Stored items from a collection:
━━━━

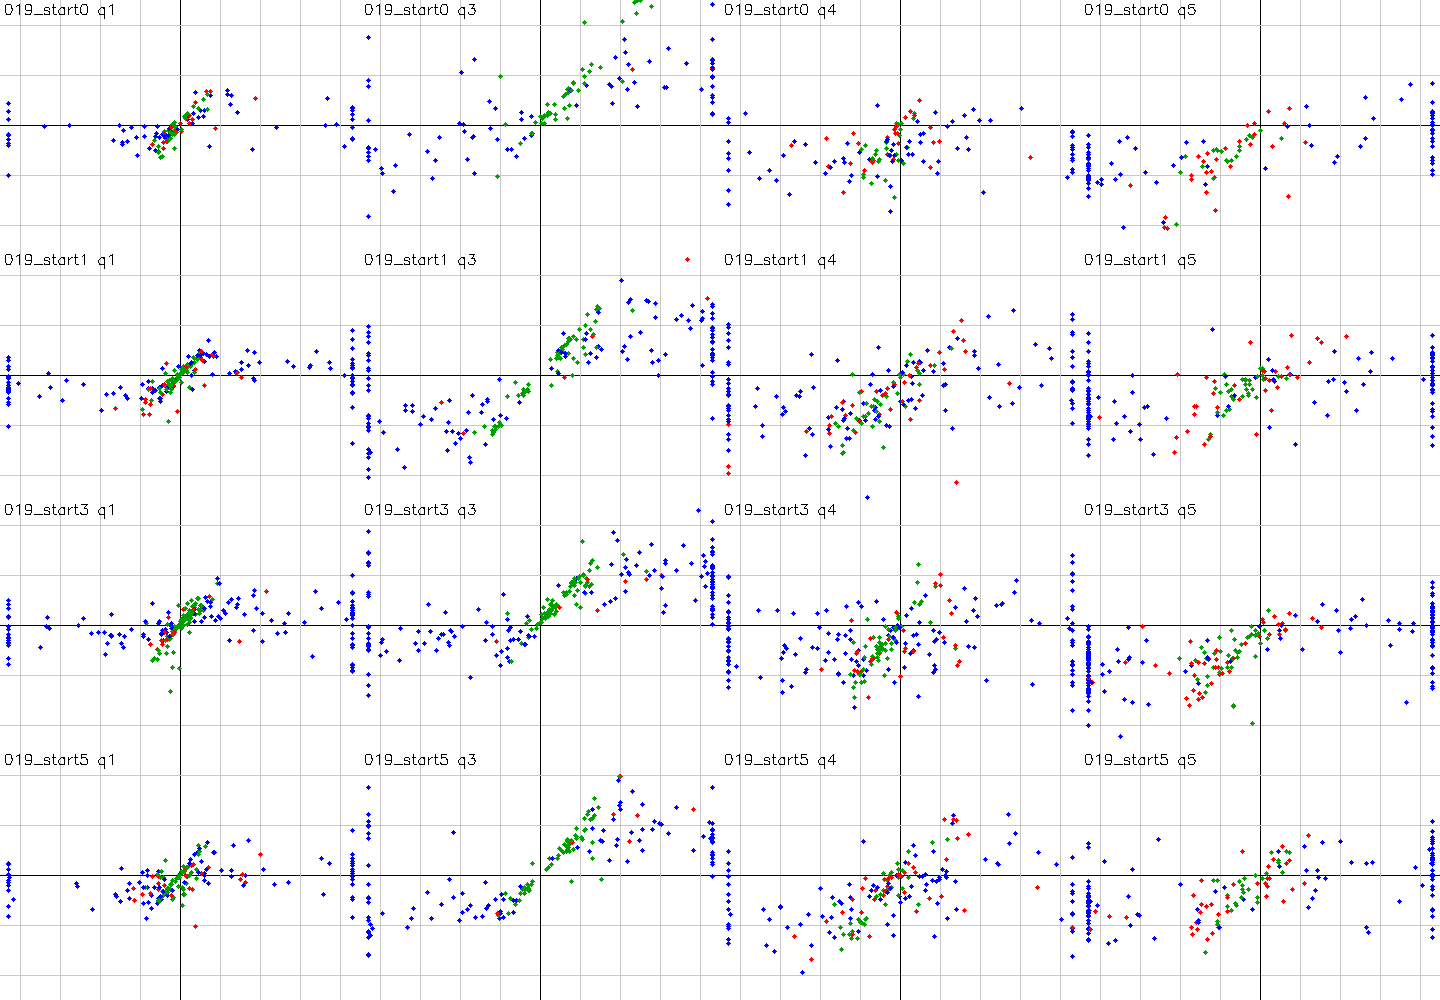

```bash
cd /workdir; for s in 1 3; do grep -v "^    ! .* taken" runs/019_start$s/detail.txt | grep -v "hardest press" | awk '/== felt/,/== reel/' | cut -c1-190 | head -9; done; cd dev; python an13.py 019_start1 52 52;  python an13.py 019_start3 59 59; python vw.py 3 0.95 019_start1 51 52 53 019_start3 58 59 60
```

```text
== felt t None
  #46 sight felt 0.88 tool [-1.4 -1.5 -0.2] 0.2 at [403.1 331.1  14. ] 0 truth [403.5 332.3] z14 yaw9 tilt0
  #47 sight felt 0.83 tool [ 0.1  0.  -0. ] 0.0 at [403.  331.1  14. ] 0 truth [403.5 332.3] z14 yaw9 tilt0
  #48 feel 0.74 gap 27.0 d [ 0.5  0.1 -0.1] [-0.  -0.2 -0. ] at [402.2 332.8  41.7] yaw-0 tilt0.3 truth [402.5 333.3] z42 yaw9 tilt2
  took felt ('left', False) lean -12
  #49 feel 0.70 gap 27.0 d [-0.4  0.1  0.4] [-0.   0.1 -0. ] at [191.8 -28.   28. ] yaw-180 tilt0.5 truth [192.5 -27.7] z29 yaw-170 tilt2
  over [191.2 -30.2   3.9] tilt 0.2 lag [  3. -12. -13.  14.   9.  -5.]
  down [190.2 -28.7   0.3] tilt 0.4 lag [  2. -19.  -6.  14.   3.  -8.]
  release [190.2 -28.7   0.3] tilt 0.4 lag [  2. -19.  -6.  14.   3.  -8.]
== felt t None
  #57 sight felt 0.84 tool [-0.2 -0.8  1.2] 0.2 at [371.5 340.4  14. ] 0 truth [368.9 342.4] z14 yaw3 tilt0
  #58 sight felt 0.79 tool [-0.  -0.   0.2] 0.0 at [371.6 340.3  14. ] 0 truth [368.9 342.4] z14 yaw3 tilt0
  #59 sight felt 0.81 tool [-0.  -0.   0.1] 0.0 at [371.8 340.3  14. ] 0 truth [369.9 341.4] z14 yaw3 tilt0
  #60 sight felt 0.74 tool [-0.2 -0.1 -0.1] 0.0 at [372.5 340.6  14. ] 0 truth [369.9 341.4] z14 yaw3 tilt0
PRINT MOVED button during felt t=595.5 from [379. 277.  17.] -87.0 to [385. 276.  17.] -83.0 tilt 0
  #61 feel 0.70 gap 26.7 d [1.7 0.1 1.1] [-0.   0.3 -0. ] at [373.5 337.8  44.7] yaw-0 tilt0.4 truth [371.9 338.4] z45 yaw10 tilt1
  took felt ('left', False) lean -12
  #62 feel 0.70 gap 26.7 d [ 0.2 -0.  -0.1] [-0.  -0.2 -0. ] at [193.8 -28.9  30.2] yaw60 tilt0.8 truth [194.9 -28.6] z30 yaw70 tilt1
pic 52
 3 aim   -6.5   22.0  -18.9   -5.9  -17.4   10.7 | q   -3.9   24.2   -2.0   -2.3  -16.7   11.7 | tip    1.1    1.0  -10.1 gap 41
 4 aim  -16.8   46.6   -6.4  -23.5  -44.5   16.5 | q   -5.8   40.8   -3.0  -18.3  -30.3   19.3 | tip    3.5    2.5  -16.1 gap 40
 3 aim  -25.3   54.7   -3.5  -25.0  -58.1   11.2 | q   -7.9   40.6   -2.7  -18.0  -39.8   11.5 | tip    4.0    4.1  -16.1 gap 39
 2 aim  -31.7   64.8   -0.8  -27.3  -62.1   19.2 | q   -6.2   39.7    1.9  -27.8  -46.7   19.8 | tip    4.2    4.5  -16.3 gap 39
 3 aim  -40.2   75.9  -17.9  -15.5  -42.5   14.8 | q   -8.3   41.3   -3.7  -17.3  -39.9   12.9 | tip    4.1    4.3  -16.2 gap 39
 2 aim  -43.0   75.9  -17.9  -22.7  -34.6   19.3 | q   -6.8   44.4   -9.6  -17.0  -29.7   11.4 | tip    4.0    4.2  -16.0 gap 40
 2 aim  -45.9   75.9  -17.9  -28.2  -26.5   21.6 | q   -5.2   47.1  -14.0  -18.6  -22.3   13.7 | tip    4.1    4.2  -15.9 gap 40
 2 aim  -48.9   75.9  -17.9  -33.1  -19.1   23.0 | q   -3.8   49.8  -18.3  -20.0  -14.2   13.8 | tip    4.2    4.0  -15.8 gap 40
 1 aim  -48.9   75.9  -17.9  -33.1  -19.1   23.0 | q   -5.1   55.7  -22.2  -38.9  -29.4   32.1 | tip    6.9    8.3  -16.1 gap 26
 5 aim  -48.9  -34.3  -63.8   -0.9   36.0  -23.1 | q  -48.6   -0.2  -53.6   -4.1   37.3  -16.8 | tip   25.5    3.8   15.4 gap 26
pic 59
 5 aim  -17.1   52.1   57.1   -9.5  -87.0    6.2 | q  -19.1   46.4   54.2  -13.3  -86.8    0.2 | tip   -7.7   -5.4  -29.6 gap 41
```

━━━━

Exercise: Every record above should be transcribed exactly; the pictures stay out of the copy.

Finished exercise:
```bash
cd /workdir; for s in 1 3; do grep -v "^    ! .* taken" runs/019_start$s/detail.txt | grep -v "hardest press" | awk '/== felt/,/== reel/' | cut -c1-190 | head -9; done; cd dev; python an13.py 019_start1 52 52;  python an13.py 019_start3 59 59; python vw.py 3 0.95 019_start1 51 52 53 019_start3 58 59 60
```

```text
== felt t None
  #46 sight felt 0.88 tool [-1.4 -1.5 -0.2] 0.2 at [403.1 331.1  14. ] 0 truth [403.5 332.3] z14 yaw9 tilt0
  #47 sight felt 0.83 tool [ 0.1  0.  -0. ] 0.0 at [403.  331.1  14. ] 0 truth [403.5 332.3] z14 yaw9 tilt0
  #48 feel 0.74 gap 27.0 d [ 0.5  0.1 -0.1] [-0.  -0.2 -0. ] at [402.2 332.8  41.7] yaw-0 tilt0.3 truth [402.5 333.3] z42 yaw9 tilt2
  took felt ('left', False) lean -12
  #49 feel 0.70 gap 27.0 d [-0.4  0.1  0.4] [-0.   0.1 -0. ] at [191.8 -28.   28. ] yaw-180 tilt0.5 truth [192.5 -27.7] z29 yaw-170 tilt2
  over [191.2 -30.2   3.9] tilt 0.2 lag [  3. -12. -13.  14.   9.  -5.]
  down [190.2 -28.7   0.3] tilt 0.4 lag [  2. -19.  -6.  14.   3.  -8.]
  release [190.2 -28.7   0.3] tilt 0.4 lag [  2. -19.  -6.  14.   3.  -8.]
== felt t None
  #57 sight felt 0.84 tool [-0.2 -0.8  1.2] 0.2 at [371.5 340.4  14. ] 0 truth [368.9 342.4] z14 yaw3 tilt0
  #58 sight felt 0.79 tool [-0.  -0.   0.2] 0.0 at [371.6 340.3  14. ] 0 truth [368.9 342.4] z14 yaw3 tilt0
  #59 sight felt 0.81 tool [-0.  -0.   0.1] 0.0 at [371.8 340.3  14. ] 0 truth [369.9 341.4] z14 yaw3 tilt0
  #60 sight felt 0.74 tool [-0.2 -0.1 -0.1] 0.0 at [372.5 340.6  14. ] 0 truth [369.9 341.4] z14 yaw3 tilt0
PRINT MOVED button during felt t=595.5 from [379. 277.  17.] -87.0 to [385. 276.  17.] -83.0 tilt 0
  #61 feel 0.70 gap 26.7 d [1.7 0.1 1.1] [-0.   0.3 -0. ] at [373.5 337.8  44.7] yaw-0 tilt0.4 truth [371.9 338.4] z45 yaw10 tilt1
  took felt ('left', False) lean -12
  #62 feel 0.70 gap 26.7 d [ 0.2 -0.  -0.1] [-0.  -0.2 -0. ] at [193.8 -28.9  30.2] yaw60 tilt0.8 truth [194.9 -28.6] z30 yaw70 tilt1
pic 52
 3 aim   -6.5   22.0  -18.9   -5.9  -17.4   10.7 | q   -3.9   24.2   -2.0   -2.3  -16.7   11.7 | tip    1.1    1.0  -10.1 gap 41
 4 aim  -16.8   46.6   -6.4  -23.5  -44.5   16.5 | q   -5.8   40.8   -3.0  -18.3  -30.3   19.3 | tip    3.5    2.5  -16.1 gap 40
 3 aim  -25.3   54.7   -3.5  -25.0  -58.1   11.2 | q   -7.9   40.6   -2.7  -18.0  -39.8   11.5 | tip    4.0    4.1  -16.1 gap 39
 2 aim  -31.7   64.8   -0.8  -27.3  -62.1   19.2 | q   -6.2   39.7    1.9  -27.8  -46.7   19.8 | tip    4.2    4.5  -16.3 gap 39
 3 aim  -40.2   75.9  -17.9  -15.5  -42.5   14.8 | q   -8.3   41.3   -3.7  -17.3  -39.9   12.9 | tip    4.1    4.3  -16.2 gap 39
 2 aim  -43.0   75.9  -17.9  -22.7  -34.6   19.3 | q   -6.8   44.4   -9.6  -17.0  -29.7   11.4 | tip    4.0    4.2  -16.0 gap 40
 2 aim  -45.9   75.9  -17.9  -28.2  -26.5   21.6 | q   -5.2   47.1  -14.0  -18.6  -22.3   13.7 | tip    4.1    4.2  -15.9 gap 40
 2 aim  -48.9   75.9  -17.9  -33.1  -19.1   23.0 | q   -3.8   49.8  -18.3  -20.0  -14.2   13.8 | tip    4.2    4.0  -15.8 gap 40
 1 aim  -48.9   75.9  -17.9  -33.1  -19.1   23.0 | q   -5.1   55.7  -22.2  -38.9  -29.4   32.1 | tip    6.9    8.3  -16.1 gap 26
 5 aim  -48.9  -34.3  -63.8   -0.9   36.0  -23.1 | q  -48.6   -0.2  -53.6   -4.1   37.3  -16.8 | tip   25.5    3.8   15.4 gap 26
pic 59
 5 aim  -17.1   52.1   57.1   -9.5  -87.0    6.2 | q  -19.1   46.4   54.2  -13.3  -86.8    0.2 | tip   -7.7   -5.4  -29.6 gap 41
```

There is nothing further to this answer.